— Итак, вы предлагаете мне согласиться на то, что «Бэннер» заплатит за адвоката для моего сына в процессе по делу, сфабрикованному против него полицией. Давайте прикинем, кто и какую выгоду извлекает из этого предприятия. Выгоду «Баннер» я вижу невооруженным глазом. Добрая слава, душещипательные статейки литературных бабенок на тему, какой жуткий образ жизни мы ведем на Питер-стрит, какие там отвратительные условия и так далее. Все будут мусолить одно и то же: Питер-стрит — это трущобы, где нельзя сохранить порядочность. Одним словом, начнется подрывная пропаганда против лейбористского движения, которое я представляю в своем лице. А какую выгоду буду иметь от этого я? Как по-вашему, что скажут обо мне те, кто голосовал за меня на выборах в местный совет, когда до них дойдет, что мне оказывает финансовую поддержку газета тори?

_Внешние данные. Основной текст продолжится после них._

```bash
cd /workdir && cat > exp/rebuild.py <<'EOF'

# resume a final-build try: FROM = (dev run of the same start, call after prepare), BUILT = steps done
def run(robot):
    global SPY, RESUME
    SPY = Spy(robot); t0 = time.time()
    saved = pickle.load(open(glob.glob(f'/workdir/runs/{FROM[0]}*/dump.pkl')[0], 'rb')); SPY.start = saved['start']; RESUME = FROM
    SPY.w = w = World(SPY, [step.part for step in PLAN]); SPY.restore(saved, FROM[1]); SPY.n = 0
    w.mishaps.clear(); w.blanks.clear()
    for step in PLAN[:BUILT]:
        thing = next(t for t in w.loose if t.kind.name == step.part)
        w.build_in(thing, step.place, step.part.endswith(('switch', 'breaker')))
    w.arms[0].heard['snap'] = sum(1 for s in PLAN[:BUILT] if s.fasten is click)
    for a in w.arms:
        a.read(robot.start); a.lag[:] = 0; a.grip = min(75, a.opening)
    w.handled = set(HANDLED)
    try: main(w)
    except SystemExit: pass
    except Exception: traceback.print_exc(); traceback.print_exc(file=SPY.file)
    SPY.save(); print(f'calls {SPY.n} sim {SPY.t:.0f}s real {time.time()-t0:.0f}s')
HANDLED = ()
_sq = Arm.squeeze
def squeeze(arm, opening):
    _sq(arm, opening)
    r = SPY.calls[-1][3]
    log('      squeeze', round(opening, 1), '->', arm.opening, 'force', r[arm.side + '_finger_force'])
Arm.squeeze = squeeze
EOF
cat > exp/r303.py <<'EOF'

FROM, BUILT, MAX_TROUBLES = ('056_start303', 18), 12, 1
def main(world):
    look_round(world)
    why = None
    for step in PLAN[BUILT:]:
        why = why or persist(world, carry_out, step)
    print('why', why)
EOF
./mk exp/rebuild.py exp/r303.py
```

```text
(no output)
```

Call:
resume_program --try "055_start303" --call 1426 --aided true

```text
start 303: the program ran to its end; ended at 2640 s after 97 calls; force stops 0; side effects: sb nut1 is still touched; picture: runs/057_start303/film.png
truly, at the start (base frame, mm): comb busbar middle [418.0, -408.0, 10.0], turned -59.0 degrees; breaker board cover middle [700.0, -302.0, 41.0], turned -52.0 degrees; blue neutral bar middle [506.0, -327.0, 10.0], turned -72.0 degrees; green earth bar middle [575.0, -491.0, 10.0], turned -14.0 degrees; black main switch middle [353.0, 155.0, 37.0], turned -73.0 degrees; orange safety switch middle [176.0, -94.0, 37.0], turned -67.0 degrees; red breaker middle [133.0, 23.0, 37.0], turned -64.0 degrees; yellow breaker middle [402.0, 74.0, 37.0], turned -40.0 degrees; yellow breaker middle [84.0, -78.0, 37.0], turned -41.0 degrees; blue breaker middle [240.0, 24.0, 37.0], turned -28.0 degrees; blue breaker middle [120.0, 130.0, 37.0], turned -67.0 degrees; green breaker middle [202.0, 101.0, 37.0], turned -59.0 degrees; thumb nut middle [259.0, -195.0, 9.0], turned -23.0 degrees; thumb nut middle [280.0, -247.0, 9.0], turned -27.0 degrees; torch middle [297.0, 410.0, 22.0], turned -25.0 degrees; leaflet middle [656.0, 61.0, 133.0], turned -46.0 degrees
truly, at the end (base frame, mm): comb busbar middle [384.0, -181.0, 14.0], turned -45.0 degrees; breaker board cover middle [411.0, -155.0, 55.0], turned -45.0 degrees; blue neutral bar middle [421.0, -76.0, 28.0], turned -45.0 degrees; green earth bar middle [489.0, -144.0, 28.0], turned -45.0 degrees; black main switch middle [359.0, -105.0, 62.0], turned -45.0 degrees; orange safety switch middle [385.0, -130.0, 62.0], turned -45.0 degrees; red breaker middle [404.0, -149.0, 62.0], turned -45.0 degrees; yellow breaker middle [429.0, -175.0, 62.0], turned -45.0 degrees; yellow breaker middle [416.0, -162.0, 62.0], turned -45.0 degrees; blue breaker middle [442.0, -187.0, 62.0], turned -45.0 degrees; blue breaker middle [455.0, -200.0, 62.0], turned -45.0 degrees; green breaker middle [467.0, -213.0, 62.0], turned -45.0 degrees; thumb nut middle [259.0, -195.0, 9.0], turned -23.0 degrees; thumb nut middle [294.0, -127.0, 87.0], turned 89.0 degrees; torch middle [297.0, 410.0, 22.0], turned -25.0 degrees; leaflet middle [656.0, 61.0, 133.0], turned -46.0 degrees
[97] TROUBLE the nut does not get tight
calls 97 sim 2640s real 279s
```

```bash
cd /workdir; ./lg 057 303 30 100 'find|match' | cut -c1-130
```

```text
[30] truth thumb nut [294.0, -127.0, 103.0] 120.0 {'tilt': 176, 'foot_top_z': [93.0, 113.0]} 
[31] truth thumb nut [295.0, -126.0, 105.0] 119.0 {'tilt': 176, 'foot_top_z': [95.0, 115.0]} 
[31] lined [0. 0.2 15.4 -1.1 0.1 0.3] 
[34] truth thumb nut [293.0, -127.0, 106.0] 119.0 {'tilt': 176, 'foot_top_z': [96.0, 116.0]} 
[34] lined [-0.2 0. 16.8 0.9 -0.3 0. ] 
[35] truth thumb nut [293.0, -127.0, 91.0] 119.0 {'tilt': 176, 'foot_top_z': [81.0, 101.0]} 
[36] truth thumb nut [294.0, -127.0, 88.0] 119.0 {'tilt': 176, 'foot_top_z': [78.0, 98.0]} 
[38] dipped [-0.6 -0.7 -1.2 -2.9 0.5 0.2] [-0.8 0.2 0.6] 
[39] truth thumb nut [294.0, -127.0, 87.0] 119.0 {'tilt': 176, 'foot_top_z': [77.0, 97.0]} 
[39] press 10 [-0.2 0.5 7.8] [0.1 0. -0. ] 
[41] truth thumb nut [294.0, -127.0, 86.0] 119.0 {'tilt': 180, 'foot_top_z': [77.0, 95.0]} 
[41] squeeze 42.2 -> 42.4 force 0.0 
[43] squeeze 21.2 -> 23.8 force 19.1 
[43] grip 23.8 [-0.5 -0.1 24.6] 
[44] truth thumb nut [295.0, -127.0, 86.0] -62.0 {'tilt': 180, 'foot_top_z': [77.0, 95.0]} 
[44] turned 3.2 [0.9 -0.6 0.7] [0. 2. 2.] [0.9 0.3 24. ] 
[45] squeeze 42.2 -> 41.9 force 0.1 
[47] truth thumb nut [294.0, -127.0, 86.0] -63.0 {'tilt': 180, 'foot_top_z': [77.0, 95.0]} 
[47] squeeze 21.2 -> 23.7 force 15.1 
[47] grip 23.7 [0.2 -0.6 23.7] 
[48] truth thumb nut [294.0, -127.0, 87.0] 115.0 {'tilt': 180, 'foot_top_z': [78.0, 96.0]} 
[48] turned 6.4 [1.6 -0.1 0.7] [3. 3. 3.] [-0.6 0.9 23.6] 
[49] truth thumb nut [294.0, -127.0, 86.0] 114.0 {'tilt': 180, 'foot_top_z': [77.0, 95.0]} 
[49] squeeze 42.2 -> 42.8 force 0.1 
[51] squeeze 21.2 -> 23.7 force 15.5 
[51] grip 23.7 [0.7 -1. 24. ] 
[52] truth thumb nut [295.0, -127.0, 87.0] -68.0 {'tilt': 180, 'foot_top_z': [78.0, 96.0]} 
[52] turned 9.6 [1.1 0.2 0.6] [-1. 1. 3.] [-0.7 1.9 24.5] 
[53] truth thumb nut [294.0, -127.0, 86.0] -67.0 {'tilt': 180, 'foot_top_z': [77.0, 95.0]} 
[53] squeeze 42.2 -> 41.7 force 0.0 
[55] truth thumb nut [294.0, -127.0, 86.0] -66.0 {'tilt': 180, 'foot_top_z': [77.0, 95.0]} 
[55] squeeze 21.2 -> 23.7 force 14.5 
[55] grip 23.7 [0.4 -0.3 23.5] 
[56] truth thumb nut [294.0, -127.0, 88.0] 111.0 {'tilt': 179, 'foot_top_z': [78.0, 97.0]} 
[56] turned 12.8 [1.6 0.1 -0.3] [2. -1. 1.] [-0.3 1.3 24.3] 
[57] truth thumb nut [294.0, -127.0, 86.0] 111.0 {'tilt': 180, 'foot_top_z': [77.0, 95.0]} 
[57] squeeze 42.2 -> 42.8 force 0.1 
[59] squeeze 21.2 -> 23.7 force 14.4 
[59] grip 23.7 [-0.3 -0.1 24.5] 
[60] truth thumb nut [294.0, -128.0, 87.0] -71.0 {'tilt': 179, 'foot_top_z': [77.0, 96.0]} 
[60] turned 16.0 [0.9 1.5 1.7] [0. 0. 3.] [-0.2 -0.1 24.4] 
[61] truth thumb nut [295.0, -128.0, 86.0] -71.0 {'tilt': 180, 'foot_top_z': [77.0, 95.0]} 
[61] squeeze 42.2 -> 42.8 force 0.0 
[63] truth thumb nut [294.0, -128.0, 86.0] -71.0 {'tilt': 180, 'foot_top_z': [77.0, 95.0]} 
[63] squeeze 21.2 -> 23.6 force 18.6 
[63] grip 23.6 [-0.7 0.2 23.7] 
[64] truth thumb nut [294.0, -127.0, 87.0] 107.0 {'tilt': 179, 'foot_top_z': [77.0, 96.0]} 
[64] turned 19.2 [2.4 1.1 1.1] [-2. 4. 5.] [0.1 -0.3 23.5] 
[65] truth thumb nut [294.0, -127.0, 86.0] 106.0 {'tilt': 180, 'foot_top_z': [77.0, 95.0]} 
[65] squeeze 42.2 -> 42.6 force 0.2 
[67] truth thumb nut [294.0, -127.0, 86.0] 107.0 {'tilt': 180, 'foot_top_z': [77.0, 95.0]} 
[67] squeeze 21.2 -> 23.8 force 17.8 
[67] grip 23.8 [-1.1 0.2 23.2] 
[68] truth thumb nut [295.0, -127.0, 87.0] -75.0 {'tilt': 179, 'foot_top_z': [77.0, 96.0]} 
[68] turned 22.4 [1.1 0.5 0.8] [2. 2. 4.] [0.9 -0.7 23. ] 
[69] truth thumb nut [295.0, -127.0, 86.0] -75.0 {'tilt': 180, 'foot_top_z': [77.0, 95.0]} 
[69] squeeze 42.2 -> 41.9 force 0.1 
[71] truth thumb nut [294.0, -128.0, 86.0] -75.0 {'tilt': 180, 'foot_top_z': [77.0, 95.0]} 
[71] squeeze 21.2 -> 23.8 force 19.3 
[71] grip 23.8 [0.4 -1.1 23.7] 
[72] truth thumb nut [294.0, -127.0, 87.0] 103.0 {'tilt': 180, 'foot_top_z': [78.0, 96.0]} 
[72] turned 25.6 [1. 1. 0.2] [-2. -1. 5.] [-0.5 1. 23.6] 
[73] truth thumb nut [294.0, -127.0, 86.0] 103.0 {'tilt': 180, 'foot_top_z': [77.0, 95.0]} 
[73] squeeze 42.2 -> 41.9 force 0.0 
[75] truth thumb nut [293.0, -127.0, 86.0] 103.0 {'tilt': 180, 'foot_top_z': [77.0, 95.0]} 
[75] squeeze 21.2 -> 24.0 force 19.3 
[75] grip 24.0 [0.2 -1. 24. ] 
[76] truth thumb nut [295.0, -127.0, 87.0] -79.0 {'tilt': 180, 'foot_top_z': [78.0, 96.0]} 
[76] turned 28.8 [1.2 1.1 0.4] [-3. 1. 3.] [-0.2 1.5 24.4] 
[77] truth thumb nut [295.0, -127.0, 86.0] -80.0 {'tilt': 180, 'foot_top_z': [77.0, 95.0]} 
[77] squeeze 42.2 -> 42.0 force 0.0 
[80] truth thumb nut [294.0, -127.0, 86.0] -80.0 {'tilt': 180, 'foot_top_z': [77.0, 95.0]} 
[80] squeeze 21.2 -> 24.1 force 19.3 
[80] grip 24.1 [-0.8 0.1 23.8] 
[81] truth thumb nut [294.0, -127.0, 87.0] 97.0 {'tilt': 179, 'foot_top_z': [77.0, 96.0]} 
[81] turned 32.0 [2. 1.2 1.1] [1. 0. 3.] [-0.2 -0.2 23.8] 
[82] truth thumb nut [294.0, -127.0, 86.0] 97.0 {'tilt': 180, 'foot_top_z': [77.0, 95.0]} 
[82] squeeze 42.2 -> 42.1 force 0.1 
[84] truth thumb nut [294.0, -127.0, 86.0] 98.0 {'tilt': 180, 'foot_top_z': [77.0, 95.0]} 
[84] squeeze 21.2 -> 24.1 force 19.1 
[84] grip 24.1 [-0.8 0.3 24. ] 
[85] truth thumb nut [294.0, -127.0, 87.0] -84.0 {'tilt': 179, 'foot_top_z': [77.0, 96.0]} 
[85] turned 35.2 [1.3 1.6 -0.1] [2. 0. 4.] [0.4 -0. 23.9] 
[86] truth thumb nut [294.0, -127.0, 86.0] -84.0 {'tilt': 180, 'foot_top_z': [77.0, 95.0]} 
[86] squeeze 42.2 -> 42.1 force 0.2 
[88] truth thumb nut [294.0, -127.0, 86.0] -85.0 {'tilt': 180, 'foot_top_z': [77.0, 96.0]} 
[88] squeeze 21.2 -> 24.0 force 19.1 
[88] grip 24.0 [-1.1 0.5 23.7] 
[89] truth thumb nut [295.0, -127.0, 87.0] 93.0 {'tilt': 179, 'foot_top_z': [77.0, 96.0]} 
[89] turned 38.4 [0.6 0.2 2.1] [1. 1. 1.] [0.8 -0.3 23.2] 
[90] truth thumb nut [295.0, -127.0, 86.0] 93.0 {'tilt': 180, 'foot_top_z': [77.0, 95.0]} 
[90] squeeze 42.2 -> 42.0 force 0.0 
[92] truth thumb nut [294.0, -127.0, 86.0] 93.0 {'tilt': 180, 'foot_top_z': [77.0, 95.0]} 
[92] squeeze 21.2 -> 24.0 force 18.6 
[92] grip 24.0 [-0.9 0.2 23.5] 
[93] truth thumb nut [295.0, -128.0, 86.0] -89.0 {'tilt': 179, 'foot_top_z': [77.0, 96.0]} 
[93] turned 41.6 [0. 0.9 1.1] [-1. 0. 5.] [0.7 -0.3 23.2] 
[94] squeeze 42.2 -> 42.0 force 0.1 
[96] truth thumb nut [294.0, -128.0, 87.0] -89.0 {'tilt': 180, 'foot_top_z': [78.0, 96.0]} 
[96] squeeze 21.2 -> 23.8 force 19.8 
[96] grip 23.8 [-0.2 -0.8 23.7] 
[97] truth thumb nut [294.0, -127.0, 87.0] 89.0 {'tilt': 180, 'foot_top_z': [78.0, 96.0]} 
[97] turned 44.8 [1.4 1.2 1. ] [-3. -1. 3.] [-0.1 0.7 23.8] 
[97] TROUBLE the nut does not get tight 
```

— Кончай выпендриваться, папа, — спокойно сказала Джилл.
— Что? Что ты сказала?
— Судят не тебя за твои принципы, а Лесли за убийство.
Гарднер опустился за стол, застланный белой в красную полоску клеенкой.
— Ты хочешь сказать, что я должен принять предложение? Хочешь, чтобы наши фотографии печатались в газетах?
— Я хочу, чтобы ты взглянул на это дело с точки зрения Лесли, вот и все, — говорила между тем Джилл. — Хоть раз не думай о том, что тебе могут предъявить обвинения, будто ты продался тори. А вдруг это поможет вызволить Лесли? Не все ли равно, как это сделать? Откуда мы возьмем деньги для адвоката?
— Я обращусь в профсоюз.
Джилл расхохоталась.
— К тому же ему полагается бесплатный защитник. Они ведь не так уж и плохи, правда? — обратился он к Хью.
Джилл села и положила локти на стол.
— Ты пытаешься убедить меня в том, что адвокат, которого нам дадут в соответствии с законом о правах бедняков, будет таким же хорошим, как и тот, за которого заплатит «Бэннер»?
— Выходит, ты не веришь в то, что мой сын не виновен? Ты думаешь, он совершил это преступление? — Гарднер встал, держа в руке тарелку и чашку, и направился к раковине, но на полпути обернулся. — Виноват, дочка, я зря это сказал.
— Неважно. Наш Лесли в тюрьме только потому, что дружил с Джеком Гарни. Но почему он выбрал себе в дружки именно этого Гарни? С меня еще спросится за это, но даю слово, папа, с тебя еще больше. Разве не ты вдалбливал нам в головы, что от среды, в которой ты вырос, не денешься никуда?
Гарднер стремительно обернулся. У него был взгляд затравленного зверя.
— Джилл, ты ведь знаешь, у меня всегда были самые лучшие намерения.
— Одних намерений мало. А теперь запомни, что я скажу: когда Лесли освободят, он не останется на Питер-стрит. «Бэннер» собирается купить право на его рассказ. Сколько бы они ни заплатили… Кстати, сколько платят эти газеты? — спросила она у Хью.
— Не знаю. Может, пятьсот фунтов, а может, и тысячу.
— Думаешь, Лесли скажет тебе спасибо, если ты откажешься от такой суммы?
— Все не так просто, Джилл. Не так просто, как ты себе представляешь.
— Для меня все просто. Либо ты думаешь о себе, либо о Лесли. Проще некуда.
— Кажется, мне пора, — поспешил откланяться Хью. Ес спокойный голос производил на него более гнетущее впечатление, чем крик.
— Теперь вы поняли, что я подразумевала, говоря об ответственности? — спросила она у него в узком и темном, насквозь пронизанном сквозняками коридоре.
— Думаю, что понял.
— Он согласится. Я сама за этим прослежу.
Они стояли совсем рядом. Он протянул руку и сжал ее плечо. Оно было упругое и податливое. Она коснулась его губ в мимолетной и равнодушной ласке и пожелала ему спокойной ночи. Он очутился на Питер-стрит, темной, мокрой, зловеще тихой.
На следующее утро Джилл позвонила ему в редакцию и сообщила, что отец согласен.
Из «Дейли Бэннер» от 10 декабря:
ЗНАМЕНИТЫЙ КОРОЛЕВСКИЙ АДВОКАТ ПОЛУЧИЛ ПРИГЛАШЕНИЕ ВЫСТУПИТЬ ЗАЩИТНИКОМ В ДЕЛЕ ГАЯ ФОКСА.